Yep -today we’re back to breakfast. It’s been a hard week. Or, it’s been a pretty normal week and breakfast is the best go-to dinner I know of besides Take-Out.
As per my norm, my super secret pancake …secret is what you throw in there. I’ve included the basic pancake recipe from Betty Crocker ’cause that’s what I use (times four or so), but I often add stuff to mine to kick it up a notch and try to convince myself that I’ve made those syrup sponges healthier.
In college, pancakes were my everything. I bought the Wal-mart powdered mix and added applesauce or smashed bananas. I made, like, a gazillion and used them for breakfast, snack, lunch, snack, dinner, snack, and midnight snack times.
1 cup all-purpose flour
1 Tbsp pack brown sugar
1 Tbsp baking powder
3/4 cup milk
2 Tbsp oil, melted butter, or applesauce
Toppings: syrup, cut fruit, jam, honey, cinnamon sugar, butter, whipped cream
Spoon or beaters
Griddle or skillet
- In the mixing bowl, beat egg with beater or fork until somewhat frothy.

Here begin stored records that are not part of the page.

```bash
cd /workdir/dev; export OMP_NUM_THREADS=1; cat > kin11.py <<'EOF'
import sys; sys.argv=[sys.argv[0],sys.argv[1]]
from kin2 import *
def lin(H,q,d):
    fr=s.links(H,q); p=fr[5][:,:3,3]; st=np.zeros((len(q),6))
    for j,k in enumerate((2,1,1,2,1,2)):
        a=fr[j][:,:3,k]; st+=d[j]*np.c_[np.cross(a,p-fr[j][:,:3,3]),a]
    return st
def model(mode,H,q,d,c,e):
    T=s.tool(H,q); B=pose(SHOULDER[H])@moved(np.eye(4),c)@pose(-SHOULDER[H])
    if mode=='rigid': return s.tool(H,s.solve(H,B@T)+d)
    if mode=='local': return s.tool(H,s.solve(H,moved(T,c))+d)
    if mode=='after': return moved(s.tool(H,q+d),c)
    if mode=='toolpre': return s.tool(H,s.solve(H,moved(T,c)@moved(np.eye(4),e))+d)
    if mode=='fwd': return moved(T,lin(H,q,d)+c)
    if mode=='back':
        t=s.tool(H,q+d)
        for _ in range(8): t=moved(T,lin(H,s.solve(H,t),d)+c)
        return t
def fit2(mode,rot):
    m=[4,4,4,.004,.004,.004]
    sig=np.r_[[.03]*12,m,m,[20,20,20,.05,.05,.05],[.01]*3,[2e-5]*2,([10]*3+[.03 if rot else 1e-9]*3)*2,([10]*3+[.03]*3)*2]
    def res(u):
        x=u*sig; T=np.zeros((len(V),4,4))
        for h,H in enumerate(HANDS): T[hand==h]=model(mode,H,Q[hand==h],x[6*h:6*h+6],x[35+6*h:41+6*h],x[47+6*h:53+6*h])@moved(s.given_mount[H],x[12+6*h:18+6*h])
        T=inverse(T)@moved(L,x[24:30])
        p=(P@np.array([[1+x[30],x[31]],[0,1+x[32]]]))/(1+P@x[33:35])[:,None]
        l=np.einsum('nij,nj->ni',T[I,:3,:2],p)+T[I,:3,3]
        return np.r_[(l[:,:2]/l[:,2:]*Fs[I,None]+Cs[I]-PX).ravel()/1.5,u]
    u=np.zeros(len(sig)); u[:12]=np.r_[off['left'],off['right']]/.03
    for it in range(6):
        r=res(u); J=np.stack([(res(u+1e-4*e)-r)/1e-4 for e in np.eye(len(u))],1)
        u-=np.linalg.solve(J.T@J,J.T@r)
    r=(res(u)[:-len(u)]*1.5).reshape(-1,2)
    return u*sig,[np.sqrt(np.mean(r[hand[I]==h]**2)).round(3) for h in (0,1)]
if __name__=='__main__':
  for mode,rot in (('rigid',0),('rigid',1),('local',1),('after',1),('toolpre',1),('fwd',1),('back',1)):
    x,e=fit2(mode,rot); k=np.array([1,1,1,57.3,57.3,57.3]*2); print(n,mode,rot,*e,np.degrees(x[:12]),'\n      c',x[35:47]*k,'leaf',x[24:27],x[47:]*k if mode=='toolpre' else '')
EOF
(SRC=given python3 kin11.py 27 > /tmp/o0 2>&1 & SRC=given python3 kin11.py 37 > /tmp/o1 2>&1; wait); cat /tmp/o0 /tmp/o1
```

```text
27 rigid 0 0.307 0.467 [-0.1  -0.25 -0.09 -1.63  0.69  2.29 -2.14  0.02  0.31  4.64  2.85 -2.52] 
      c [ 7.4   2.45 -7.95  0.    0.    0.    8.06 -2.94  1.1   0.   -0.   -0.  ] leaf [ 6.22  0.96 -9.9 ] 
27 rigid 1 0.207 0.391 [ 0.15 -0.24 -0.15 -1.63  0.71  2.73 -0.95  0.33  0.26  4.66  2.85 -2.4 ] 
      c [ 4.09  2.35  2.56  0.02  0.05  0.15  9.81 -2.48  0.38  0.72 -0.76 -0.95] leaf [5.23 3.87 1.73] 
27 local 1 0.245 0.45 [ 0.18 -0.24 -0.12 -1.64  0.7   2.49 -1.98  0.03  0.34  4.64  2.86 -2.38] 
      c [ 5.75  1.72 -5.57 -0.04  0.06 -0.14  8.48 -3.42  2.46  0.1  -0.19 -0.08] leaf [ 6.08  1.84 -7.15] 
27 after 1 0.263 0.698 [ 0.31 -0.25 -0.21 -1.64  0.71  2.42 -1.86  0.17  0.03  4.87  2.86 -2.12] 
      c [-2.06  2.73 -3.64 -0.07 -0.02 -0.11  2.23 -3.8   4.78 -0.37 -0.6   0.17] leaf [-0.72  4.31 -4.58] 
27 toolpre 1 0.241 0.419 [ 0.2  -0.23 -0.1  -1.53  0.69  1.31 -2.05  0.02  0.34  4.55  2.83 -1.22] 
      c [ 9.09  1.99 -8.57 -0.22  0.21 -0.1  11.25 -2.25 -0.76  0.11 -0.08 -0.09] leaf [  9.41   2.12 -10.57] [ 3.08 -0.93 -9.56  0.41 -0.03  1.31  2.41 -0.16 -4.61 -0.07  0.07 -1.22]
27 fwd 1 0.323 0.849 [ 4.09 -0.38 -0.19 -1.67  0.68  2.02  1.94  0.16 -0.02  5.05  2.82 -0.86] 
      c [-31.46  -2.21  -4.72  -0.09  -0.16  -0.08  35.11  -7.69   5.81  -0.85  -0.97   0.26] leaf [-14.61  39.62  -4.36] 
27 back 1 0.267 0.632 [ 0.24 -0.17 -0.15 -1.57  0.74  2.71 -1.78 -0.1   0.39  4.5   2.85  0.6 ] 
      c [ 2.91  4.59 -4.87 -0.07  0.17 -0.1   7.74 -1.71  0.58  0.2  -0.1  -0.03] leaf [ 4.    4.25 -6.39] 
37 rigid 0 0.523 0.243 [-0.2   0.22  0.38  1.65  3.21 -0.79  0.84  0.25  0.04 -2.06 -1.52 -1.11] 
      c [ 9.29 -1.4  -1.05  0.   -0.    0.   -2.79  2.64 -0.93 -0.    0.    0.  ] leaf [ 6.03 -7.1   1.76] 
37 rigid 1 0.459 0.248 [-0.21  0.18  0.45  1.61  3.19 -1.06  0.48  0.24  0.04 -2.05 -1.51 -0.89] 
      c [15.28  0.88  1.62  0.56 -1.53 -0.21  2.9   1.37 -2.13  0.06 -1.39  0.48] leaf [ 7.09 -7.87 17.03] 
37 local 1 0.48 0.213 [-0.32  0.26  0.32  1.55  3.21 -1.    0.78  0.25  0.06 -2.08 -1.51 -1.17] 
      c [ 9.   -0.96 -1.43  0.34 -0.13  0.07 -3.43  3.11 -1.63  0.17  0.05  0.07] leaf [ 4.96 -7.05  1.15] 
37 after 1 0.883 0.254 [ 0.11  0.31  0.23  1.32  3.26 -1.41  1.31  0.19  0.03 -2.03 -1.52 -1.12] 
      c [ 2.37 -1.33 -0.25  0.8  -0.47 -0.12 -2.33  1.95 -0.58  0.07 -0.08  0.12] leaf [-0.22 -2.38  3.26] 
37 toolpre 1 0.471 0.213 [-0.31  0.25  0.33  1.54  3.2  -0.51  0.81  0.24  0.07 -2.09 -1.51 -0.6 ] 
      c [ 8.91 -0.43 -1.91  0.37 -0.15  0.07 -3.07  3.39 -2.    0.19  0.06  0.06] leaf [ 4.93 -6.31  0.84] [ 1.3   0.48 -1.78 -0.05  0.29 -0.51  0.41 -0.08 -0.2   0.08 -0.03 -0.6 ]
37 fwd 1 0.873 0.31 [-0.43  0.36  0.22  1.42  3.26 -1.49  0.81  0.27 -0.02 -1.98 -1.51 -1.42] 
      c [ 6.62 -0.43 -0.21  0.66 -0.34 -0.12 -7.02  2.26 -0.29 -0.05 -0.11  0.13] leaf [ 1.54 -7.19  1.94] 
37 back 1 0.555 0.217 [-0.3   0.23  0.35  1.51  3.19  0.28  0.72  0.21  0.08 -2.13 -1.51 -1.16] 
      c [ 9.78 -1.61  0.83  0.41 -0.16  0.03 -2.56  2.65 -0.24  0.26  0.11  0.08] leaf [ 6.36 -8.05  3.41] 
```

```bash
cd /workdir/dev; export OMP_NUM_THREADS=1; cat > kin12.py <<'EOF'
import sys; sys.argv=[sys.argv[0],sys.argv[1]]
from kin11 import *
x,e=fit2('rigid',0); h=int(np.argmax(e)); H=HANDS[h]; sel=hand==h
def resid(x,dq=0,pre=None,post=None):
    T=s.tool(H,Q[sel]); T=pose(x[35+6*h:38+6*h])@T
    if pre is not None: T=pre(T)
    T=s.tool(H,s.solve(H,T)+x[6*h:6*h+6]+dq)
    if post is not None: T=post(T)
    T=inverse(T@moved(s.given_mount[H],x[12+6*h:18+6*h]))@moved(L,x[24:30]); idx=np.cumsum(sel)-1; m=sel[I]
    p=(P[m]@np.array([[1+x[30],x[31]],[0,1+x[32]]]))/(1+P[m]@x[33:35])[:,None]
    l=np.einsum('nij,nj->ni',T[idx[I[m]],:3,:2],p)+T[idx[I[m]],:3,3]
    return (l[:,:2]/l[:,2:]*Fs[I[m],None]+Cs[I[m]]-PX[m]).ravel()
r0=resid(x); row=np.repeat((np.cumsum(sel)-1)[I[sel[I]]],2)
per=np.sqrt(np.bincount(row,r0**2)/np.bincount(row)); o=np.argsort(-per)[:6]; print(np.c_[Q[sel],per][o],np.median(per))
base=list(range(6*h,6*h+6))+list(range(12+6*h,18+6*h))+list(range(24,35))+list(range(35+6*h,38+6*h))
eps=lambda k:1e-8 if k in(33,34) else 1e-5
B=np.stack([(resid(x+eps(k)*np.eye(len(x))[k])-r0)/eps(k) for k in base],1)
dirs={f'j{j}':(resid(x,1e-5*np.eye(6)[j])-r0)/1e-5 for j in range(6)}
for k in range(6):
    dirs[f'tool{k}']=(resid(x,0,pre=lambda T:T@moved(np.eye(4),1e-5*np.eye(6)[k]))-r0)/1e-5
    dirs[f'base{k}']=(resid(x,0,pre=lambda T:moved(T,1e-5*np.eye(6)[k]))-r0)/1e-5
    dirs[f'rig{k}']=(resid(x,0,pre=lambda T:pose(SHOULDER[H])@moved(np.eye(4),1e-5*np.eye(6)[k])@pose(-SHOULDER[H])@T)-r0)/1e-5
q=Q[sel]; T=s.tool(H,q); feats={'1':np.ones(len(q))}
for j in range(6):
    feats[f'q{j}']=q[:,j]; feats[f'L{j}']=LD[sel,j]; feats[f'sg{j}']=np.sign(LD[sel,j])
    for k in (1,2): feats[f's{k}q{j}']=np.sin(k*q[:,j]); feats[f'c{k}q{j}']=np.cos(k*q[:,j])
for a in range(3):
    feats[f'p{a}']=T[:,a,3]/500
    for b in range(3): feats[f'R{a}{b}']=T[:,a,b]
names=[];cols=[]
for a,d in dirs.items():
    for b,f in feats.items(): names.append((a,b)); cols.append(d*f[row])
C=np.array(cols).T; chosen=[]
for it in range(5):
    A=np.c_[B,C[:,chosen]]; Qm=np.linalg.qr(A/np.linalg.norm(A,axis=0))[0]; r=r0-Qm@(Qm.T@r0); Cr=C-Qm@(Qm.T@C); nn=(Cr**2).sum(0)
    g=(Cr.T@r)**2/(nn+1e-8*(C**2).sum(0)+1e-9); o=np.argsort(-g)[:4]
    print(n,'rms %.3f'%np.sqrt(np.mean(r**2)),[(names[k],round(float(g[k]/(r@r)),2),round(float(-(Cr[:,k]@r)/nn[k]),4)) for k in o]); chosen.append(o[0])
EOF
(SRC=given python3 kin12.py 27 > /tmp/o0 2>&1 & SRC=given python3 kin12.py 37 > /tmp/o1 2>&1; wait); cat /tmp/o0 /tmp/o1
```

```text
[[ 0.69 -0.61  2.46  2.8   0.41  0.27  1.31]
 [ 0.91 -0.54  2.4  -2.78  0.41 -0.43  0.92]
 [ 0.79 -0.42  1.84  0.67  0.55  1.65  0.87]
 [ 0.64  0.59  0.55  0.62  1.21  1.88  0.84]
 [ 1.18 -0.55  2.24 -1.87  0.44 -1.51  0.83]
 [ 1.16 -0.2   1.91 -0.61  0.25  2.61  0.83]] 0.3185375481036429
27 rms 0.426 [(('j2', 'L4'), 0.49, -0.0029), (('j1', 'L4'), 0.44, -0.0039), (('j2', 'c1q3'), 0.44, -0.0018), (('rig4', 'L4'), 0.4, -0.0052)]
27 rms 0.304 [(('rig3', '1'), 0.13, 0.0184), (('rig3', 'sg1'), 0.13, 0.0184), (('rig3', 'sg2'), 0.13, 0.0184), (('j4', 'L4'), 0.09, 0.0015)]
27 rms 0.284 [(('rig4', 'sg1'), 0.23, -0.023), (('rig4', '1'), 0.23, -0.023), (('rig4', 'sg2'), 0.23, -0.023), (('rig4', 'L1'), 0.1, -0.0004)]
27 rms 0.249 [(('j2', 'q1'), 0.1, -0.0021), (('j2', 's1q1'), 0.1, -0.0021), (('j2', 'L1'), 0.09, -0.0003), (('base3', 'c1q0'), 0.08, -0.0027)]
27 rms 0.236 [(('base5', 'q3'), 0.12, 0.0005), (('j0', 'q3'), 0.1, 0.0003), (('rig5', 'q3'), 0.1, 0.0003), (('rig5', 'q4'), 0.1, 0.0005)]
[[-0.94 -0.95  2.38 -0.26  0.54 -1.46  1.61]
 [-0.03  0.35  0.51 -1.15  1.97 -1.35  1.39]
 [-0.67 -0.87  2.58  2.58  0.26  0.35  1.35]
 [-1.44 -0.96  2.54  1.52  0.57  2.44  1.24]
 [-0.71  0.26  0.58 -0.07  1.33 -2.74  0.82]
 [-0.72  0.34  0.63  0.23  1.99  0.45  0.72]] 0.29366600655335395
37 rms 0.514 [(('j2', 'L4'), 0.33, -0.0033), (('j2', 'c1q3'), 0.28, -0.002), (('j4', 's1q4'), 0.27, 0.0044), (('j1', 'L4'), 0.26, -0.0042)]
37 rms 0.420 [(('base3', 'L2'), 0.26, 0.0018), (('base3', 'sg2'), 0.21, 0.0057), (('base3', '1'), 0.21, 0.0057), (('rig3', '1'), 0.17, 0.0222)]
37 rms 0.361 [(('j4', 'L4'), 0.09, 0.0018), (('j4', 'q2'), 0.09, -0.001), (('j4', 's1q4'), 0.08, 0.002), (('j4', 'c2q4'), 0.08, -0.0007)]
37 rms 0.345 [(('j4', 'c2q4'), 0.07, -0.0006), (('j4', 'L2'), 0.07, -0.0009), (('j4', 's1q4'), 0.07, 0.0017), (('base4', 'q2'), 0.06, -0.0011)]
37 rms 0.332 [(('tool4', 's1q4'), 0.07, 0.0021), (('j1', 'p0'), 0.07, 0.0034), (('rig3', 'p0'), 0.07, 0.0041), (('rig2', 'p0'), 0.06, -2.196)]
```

- Add remaining ingredients except flour and baking powder.
- Sift baking powder into flour, or shake it all over the batter as flour is added in a lazy fashion.
- Mix everything just until moistened. Add more milk if batter is too thick.
- Heat griddle or skillet to around 375°. Brush with butter or oil if necessary.
- Pour small amounts of batter onto heated surface using a measuring cup.
- When pancakes appear firm on the underside and bubbles have formed on the top, flip over and cook. Remove when both sides are golden brown.
- Serve with toppings.
We not only have a toppings fest when we make pancakes, we also like to do shapes. Sometimes I make a billion tiny pancakes or a few ginormous ones. The kids love it, and I love how quick and easy they are.
Seriously, pancakes are like manna. They cost very little and can be healthier if you stick to adding nuts and bananas on top.